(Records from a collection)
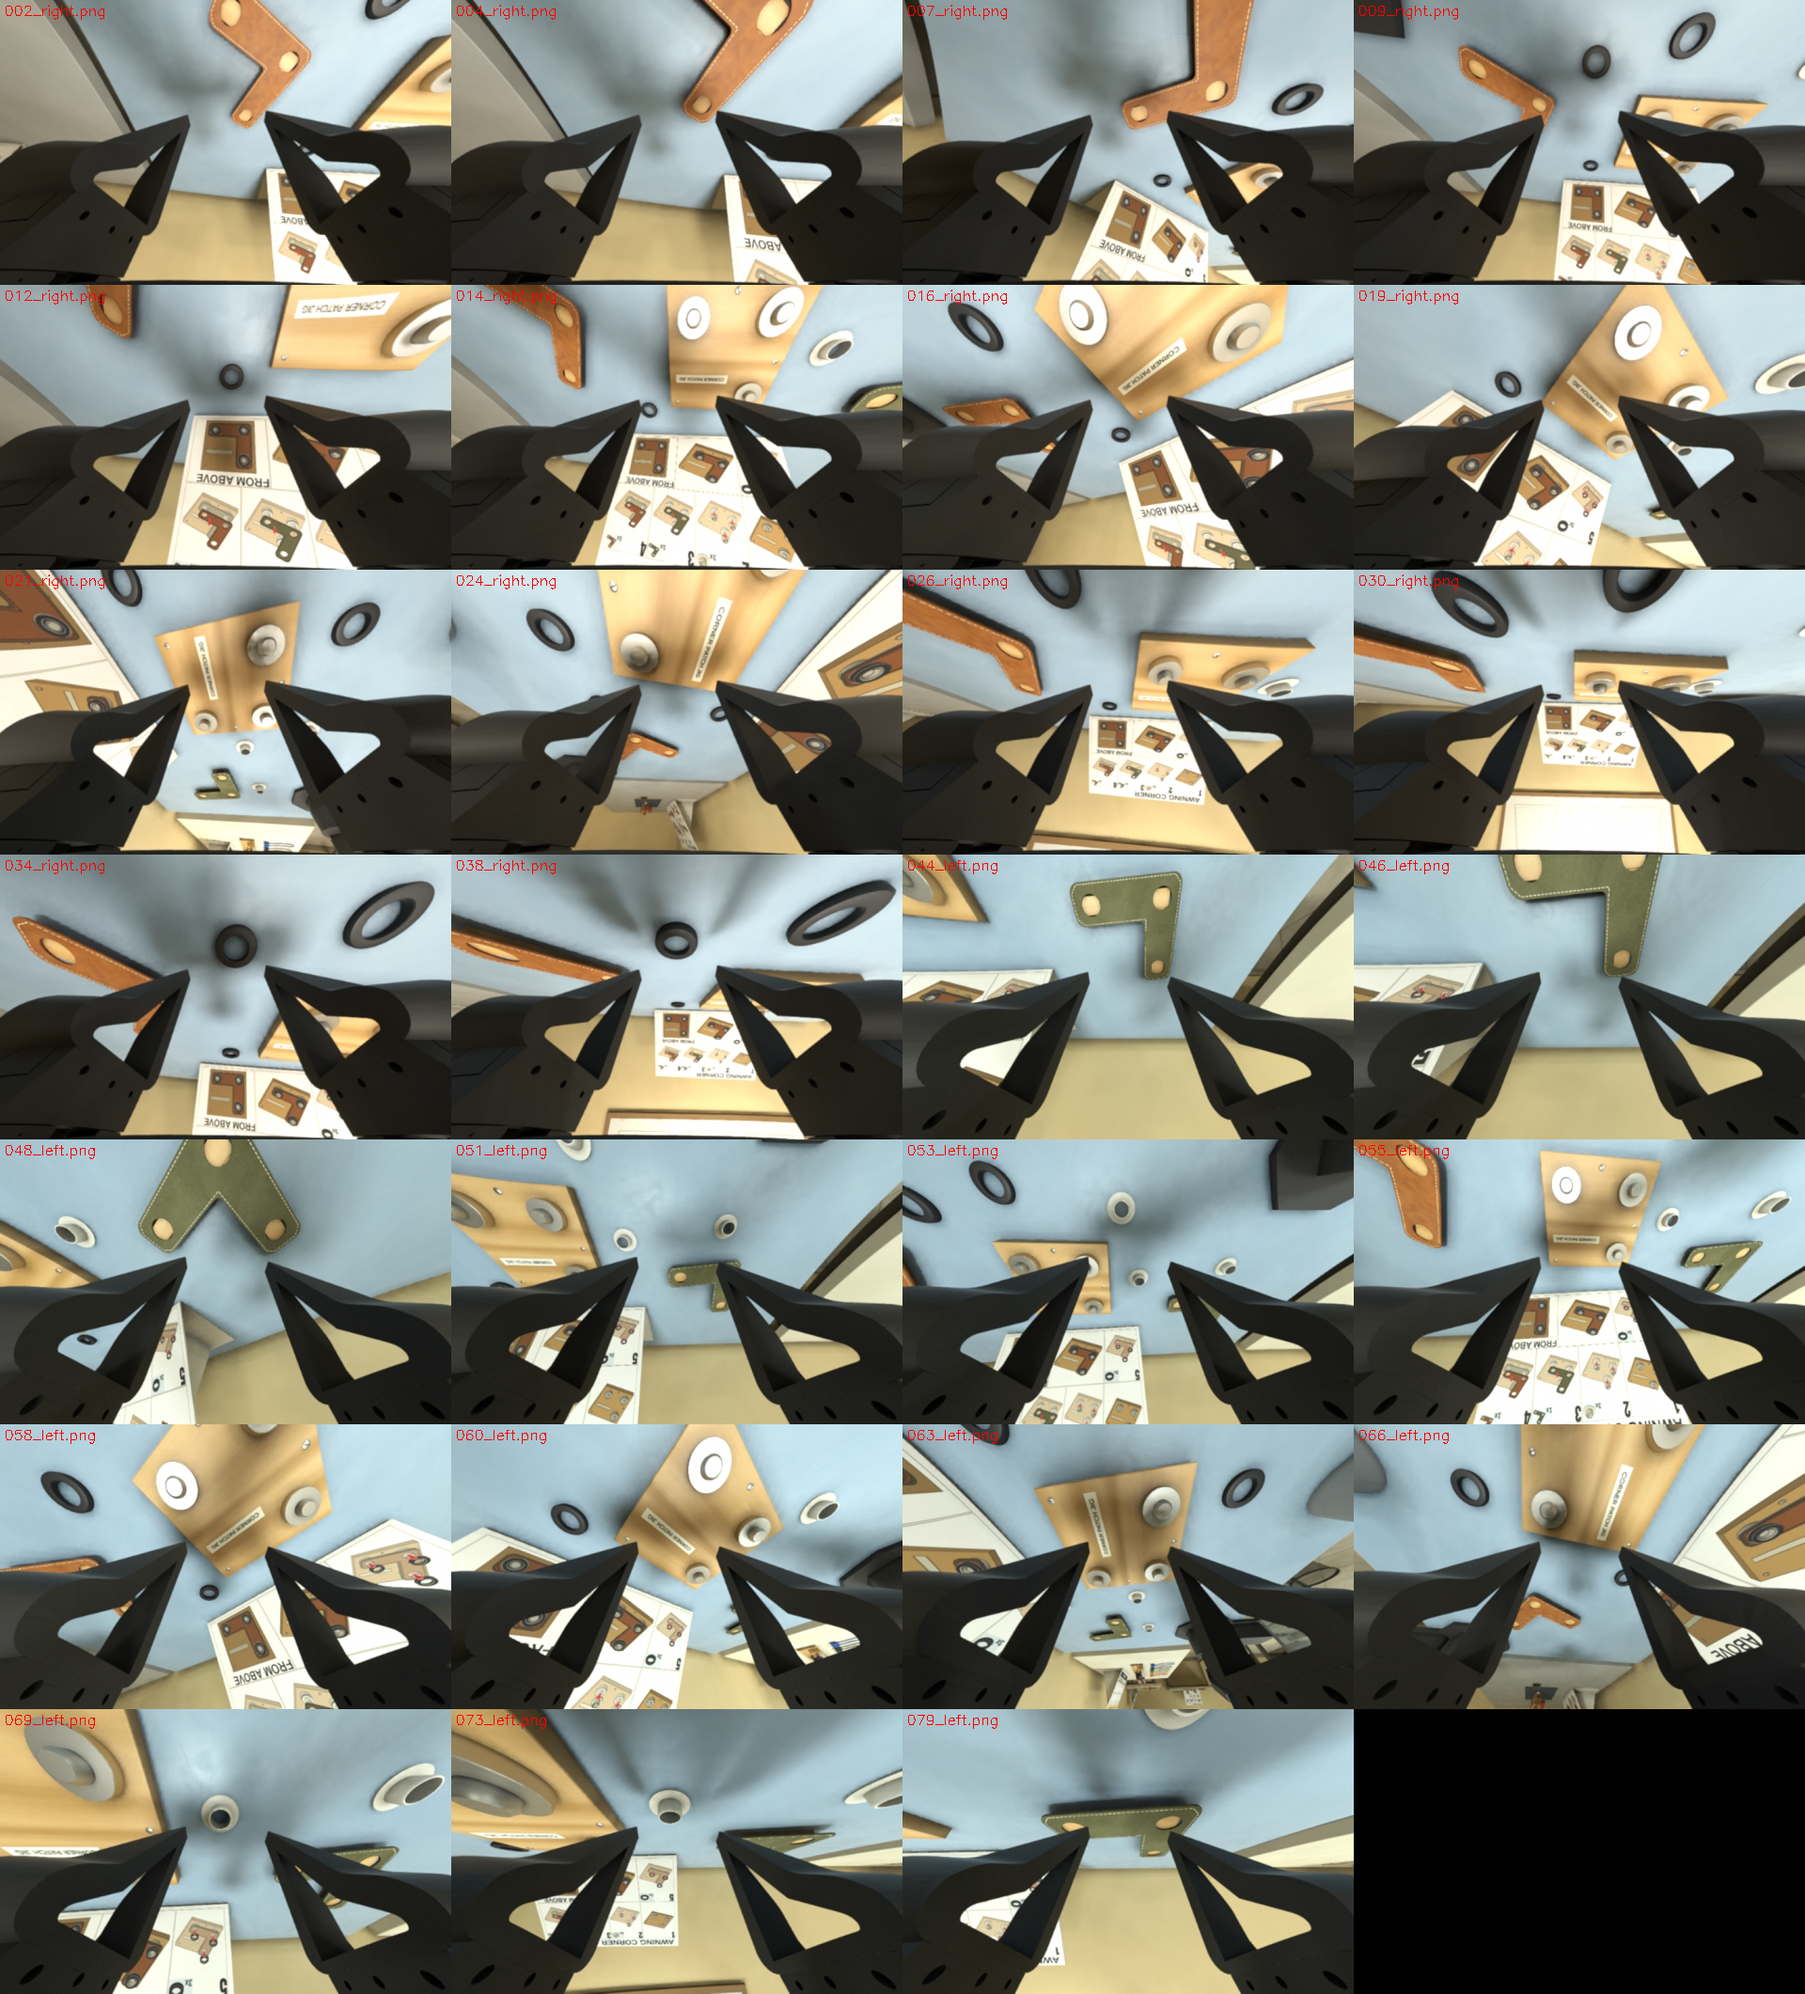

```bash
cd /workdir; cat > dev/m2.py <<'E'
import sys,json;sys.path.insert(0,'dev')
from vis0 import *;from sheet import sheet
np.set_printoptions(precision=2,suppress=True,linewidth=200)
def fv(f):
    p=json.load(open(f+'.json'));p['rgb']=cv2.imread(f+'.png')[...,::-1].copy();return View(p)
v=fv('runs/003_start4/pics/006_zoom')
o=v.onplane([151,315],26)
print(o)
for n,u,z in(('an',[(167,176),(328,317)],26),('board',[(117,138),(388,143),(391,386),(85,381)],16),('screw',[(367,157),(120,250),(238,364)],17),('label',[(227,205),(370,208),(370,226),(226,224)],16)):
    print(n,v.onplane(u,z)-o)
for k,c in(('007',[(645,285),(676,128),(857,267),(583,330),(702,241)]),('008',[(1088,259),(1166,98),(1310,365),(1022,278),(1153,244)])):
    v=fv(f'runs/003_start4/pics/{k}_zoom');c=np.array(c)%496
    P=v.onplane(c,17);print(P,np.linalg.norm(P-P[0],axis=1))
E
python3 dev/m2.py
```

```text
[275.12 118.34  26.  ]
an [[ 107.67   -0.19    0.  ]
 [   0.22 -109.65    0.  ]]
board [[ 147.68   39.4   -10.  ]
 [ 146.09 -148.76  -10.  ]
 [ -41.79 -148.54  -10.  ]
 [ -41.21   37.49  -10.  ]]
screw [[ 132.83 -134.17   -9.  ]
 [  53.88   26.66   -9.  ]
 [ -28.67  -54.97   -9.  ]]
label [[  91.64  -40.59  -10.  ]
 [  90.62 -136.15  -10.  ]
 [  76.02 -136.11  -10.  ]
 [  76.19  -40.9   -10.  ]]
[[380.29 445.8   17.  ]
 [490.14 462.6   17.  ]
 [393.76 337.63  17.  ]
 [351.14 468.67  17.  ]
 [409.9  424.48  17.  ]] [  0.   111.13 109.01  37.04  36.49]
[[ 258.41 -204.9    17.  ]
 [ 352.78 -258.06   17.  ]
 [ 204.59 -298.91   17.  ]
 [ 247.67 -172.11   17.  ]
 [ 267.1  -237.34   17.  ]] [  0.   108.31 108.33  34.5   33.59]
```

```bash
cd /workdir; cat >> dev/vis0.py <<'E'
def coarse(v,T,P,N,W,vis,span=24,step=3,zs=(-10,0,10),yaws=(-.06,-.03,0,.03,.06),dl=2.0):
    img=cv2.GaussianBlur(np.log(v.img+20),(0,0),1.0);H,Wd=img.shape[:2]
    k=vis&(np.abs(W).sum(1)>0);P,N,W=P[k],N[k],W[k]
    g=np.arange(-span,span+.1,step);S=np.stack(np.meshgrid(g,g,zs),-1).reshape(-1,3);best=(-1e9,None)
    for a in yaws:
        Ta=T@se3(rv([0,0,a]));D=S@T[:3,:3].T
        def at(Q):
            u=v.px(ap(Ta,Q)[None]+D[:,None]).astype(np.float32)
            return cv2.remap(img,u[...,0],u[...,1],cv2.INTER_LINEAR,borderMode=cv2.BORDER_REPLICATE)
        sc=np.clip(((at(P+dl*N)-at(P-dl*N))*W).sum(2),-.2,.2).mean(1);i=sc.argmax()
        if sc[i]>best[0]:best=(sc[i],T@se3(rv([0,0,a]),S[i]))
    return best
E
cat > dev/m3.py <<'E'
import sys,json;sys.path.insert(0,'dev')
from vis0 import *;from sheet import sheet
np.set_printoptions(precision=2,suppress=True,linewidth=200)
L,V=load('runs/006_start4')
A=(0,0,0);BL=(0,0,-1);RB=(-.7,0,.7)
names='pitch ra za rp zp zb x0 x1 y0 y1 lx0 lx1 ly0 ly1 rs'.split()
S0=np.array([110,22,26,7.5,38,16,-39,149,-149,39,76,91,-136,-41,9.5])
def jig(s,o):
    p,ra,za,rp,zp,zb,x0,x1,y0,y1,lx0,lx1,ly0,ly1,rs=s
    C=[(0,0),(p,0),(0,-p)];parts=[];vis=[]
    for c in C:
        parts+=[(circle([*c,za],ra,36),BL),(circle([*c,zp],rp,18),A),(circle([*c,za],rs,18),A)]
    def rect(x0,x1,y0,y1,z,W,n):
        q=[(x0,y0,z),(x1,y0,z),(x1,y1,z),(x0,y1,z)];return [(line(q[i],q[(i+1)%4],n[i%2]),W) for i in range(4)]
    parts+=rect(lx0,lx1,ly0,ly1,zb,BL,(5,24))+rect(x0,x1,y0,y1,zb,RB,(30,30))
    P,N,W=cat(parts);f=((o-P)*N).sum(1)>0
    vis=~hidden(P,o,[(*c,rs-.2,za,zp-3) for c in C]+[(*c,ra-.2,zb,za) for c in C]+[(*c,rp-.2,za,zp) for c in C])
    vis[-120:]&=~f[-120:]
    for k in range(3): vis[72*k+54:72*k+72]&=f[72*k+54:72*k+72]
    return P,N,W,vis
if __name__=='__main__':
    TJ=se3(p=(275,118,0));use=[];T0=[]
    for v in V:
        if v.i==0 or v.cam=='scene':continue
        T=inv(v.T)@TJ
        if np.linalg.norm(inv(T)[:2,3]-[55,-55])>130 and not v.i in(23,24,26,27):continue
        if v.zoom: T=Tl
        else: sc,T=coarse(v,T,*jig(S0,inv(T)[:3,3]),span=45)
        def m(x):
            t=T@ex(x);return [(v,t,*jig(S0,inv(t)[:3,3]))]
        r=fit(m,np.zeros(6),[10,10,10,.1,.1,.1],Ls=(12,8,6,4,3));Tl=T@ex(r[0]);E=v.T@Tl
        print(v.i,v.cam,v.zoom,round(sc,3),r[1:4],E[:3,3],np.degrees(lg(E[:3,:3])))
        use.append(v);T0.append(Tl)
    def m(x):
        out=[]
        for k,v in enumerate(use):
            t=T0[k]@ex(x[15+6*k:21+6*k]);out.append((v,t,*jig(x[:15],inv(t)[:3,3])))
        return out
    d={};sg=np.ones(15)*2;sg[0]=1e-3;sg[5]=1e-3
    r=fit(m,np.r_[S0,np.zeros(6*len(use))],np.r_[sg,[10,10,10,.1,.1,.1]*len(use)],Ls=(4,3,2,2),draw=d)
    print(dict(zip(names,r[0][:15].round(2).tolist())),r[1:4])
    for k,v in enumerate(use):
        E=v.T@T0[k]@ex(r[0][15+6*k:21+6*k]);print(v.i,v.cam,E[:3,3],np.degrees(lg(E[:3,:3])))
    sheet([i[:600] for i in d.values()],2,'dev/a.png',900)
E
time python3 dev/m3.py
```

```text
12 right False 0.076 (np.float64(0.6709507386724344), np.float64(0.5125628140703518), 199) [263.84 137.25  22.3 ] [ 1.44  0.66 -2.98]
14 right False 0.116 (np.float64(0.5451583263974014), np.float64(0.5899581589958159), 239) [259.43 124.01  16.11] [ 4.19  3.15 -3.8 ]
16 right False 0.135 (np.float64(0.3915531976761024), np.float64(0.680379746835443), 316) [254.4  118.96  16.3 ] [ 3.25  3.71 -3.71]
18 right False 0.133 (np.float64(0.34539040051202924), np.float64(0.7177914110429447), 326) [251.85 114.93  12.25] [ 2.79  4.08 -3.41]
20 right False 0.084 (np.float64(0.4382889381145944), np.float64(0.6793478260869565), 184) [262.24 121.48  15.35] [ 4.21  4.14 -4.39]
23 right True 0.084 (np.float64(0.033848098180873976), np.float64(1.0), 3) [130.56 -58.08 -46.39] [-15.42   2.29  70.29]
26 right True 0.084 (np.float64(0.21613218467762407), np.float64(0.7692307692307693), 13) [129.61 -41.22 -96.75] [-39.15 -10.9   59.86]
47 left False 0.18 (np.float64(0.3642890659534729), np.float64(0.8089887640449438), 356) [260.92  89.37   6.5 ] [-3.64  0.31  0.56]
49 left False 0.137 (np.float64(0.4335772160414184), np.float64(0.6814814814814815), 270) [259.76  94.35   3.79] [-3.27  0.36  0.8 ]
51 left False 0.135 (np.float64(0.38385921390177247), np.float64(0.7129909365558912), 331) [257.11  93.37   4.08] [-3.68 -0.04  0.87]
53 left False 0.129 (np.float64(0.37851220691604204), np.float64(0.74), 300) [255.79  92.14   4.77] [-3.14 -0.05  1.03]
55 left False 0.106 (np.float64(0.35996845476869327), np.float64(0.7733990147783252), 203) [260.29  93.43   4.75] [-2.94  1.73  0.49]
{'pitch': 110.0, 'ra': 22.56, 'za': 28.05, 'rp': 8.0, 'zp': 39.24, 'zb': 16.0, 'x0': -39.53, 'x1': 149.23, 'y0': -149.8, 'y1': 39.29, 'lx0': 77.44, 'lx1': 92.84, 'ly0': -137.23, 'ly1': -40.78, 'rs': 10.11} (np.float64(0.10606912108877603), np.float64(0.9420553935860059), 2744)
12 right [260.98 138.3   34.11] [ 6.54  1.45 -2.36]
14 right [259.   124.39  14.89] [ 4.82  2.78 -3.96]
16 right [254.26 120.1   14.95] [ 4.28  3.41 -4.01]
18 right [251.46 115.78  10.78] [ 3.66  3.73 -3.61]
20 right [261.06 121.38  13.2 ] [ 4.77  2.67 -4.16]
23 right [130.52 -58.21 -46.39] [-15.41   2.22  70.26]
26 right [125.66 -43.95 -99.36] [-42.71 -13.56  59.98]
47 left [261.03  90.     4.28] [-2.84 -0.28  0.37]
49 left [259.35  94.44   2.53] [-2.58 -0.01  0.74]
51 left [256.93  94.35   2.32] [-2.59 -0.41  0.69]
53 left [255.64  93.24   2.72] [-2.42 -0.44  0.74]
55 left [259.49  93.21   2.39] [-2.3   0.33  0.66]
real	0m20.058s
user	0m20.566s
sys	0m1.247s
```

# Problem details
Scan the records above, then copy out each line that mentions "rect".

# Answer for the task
    def rect(x0,x1,y0,y1,z,W,n):
    parts+=rect(lx0,lx1,ly0,ly1,zb,BL,(5,24))+rect(x0,x1,y0,y1,zb,RB,(30,30))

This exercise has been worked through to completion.